В заключение замечу, что в части обеспечения «хорошего» качества общественных институтов очень значимой в понимании М является религия[10]: «… главам республики или царства надобно сохранять основы поддерживающей их религии. Поступая так, им будет легко сохранить государство свое религиозным, а следовательно, добрым и единым.» (Р: XII)

М: Свобода[править | править код]

Рассмотрение республиканской формы правления в теоретических трудах М во многом опирается на понятие «свободы». Его понимание данной категории вскрывается следующей цитатой: «… общие выгоды, которые проистекают из свободной жизни, … заключаются … в возможности свободно пользоваться собственным добром, не опасаться за честь жены и детей, не страшиться за свою судьбу …» (Р: XVI) Т.е. фактически М: свобода предстает неким вариантом ненасильственной справедливости в устроении общества, причем тексты М показывают, что данное качество характерно в его понимании исключительно для полисов (городов-государств). Для других же типов государств он данное качество не рассматривает.
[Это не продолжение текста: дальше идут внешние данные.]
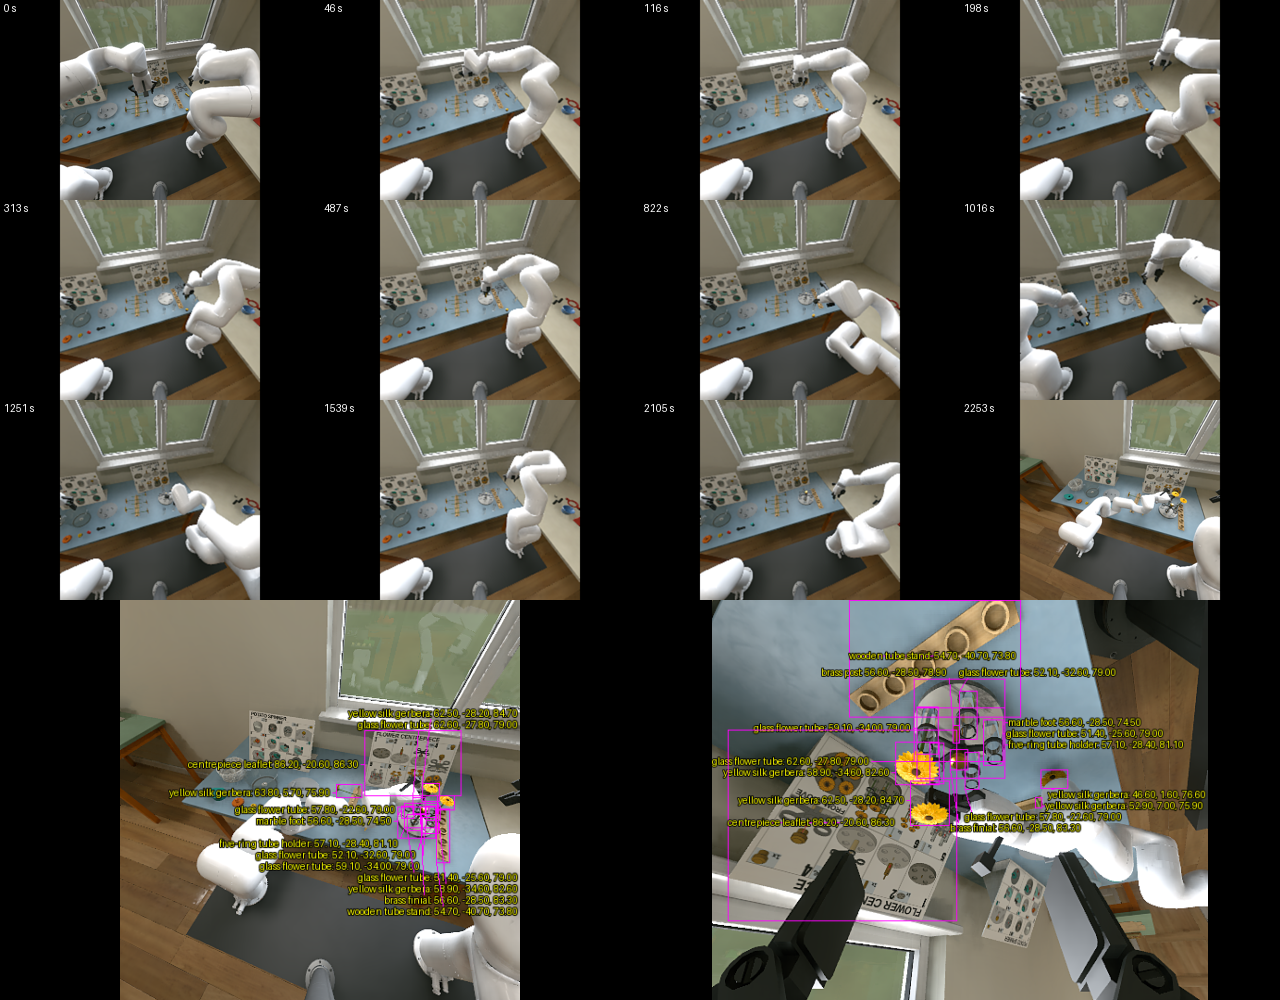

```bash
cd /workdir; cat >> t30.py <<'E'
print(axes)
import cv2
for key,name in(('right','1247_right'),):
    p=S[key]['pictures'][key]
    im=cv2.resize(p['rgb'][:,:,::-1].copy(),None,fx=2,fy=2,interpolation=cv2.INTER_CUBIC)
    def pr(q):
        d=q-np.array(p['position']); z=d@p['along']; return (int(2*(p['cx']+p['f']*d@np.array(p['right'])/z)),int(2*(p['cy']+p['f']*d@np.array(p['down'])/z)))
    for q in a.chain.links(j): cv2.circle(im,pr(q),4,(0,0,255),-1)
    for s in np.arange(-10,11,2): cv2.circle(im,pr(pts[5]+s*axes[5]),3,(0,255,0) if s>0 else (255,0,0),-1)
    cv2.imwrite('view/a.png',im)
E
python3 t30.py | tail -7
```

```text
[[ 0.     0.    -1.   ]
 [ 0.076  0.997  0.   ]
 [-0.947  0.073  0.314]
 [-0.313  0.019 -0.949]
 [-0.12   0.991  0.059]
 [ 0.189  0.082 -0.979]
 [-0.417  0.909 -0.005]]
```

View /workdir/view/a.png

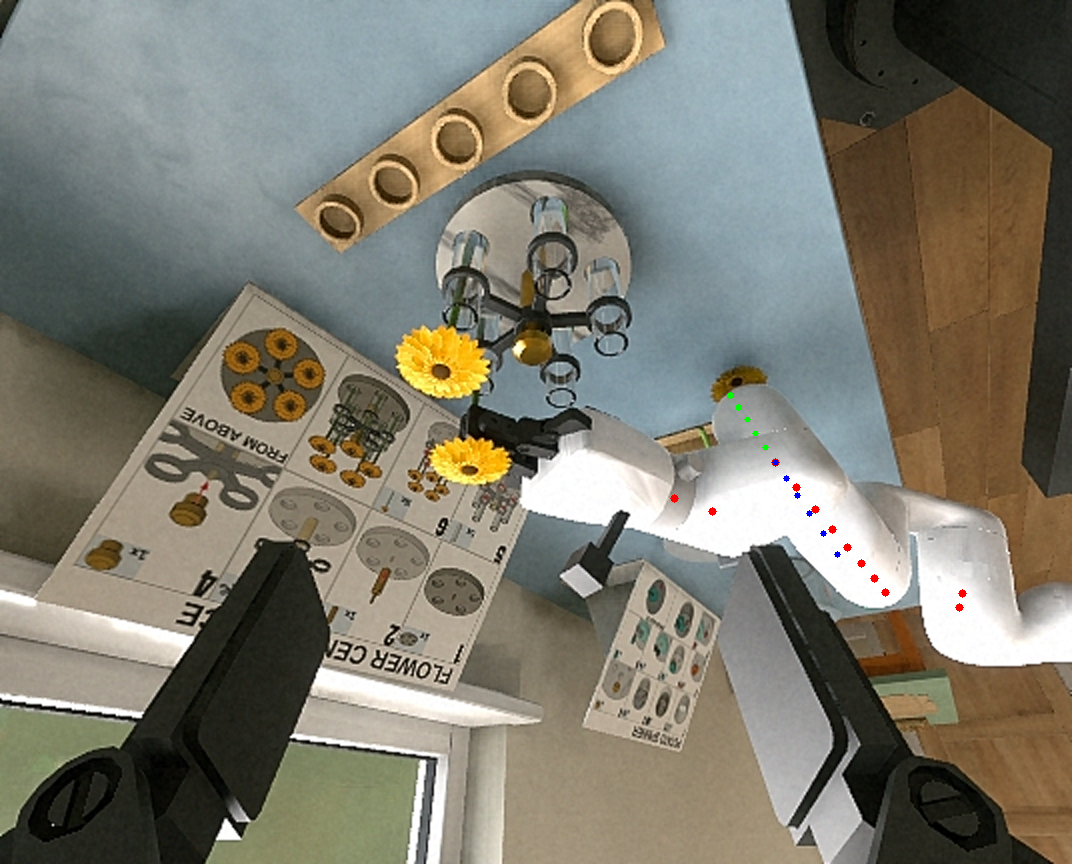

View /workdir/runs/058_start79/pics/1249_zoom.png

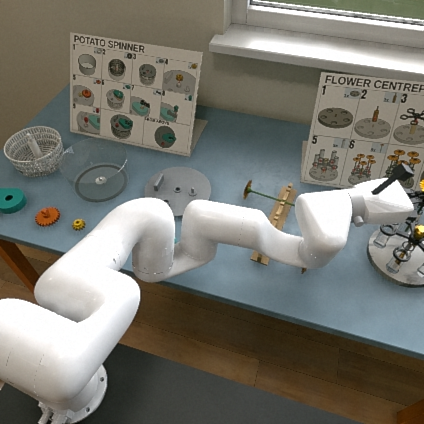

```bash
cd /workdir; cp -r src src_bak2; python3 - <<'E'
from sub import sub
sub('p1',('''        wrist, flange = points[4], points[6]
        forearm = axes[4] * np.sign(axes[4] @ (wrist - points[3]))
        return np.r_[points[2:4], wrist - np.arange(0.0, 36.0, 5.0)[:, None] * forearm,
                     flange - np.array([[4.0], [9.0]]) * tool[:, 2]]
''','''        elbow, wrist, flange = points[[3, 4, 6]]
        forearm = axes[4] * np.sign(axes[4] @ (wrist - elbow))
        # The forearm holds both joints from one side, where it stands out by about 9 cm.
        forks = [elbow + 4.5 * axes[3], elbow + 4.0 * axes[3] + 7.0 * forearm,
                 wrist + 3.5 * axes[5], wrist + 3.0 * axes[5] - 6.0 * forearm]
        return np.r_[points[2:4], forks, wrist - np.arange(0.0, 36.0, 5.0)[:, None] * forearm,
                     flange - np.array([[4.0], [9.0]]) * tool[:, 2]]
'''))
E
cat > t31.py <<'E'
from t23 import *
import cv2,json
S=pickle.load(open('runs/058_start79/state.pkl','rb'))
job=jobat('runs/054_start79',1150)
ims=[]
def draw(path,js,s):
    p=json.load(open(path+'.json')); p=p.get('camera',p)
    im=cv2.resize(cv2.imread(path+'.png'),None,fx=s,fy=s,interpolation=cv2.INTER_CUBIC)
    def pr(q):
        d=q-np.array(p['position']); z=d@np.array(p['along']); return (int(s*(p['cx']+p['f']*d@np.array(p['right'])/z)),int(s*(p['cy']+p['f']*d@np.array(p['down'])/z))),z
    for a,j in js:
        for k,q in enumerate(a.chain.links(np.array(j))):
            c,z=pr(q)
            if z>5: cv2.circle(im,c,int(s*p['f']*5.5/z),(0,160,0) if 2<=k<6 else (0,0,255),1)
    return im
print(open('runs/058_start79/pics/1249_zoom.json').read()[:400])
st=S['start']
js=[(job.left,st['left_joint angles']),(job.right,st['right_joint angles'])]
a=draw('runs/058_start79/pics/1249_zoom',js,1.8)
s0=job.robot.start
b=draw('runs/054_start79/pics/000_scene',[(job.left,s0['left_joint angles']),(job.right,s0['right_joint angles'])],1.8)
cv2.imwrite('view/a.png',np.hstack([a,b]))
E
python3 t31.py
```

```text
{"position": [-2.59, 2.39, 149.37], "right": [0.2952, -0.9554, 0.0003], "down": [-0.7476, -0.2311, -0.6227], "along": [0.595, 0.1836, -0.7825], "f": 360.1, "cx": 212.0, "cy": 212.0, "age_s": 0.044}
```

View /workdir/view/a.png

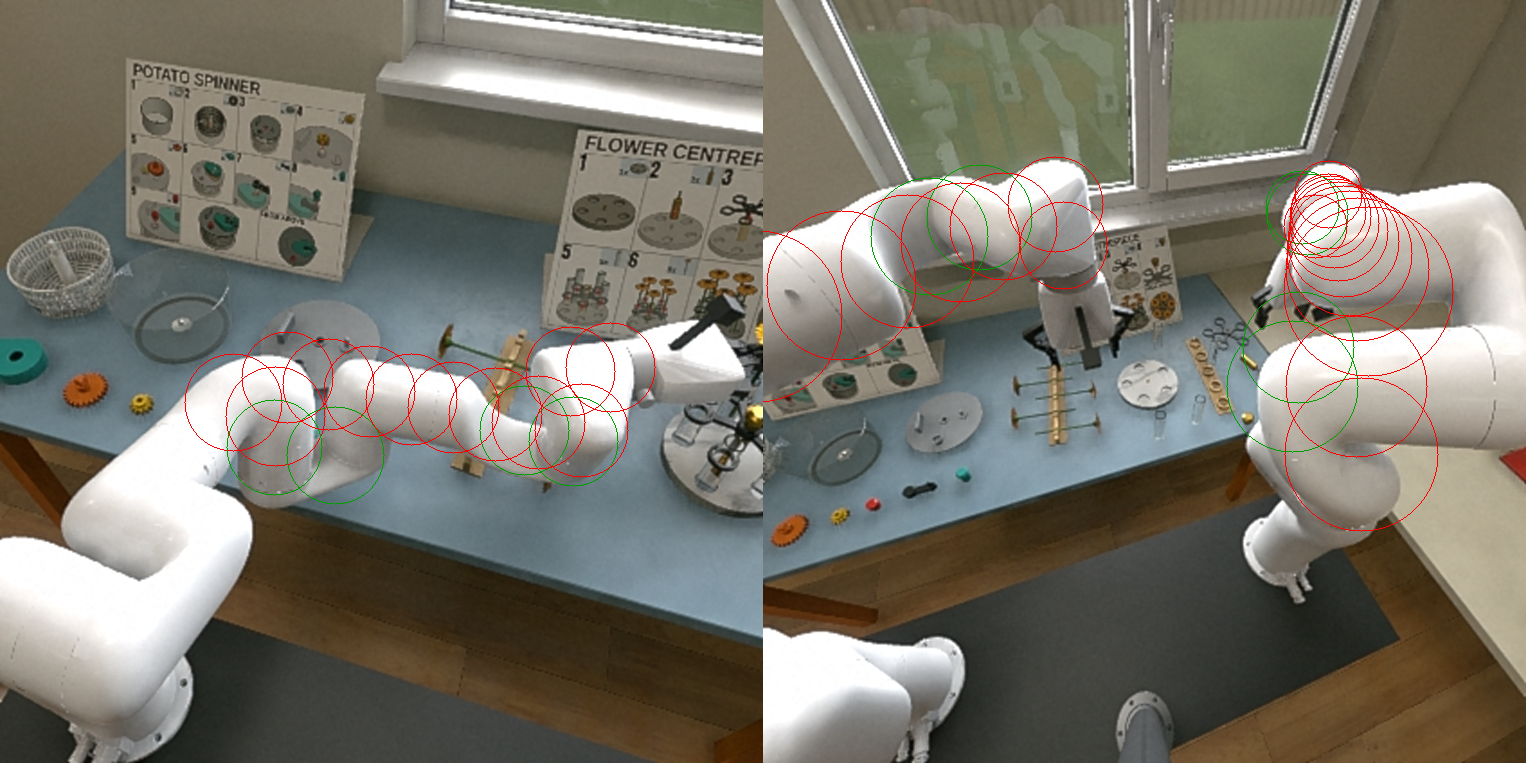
Следующий интересный элемент данного понятия заключается в сильной его связи с социальными институтами. Общины, привыкшие к свободному самоуправлению, будут бороться за свое освобождение, даже если волею судьбы свобода у них была отнята успешным завоевателем: «… народ всегда стремится к двум вещам: во-первых, отомстить тем, кто оказался причиной его рабства, во-вторых, вновь обрести утраченную свободу» (Р: XVI); «Кто захватит город, с давних пор пользующийся свободой, и пощадит его, того город не пощадит» (Г: V); «… в республиках больше жизни, больше ненависти, больше жажды мести; в них никогда не умирает и не может умереть память о былой свободе.» (Г: V) Если же община уже привыкла к тирании над собой, то она и не окажет сильного сопротивления своему завоевателю: «Следует принять за непреложную истину, что развращенный город, живущий под властью государя, даже если государь его гибнет вместе со всем своим родом, никогда не может обратиться к свободе.» (Р: XVII) «Но если город или страна привыкли стоять под властью государя, а род его истребили, то жители города не так-то легко возьмутся за оружие, ибо, с одной стороны, привыкнув повиноваться, с другой – не имея старого государя, они не сумеют ни договориться об избрании нового, ни жить свободно. Так что у завоевателя будет достаточно времени, чтобы расположить их к себе и тем обеспечить себе безопасность.» (Г: V)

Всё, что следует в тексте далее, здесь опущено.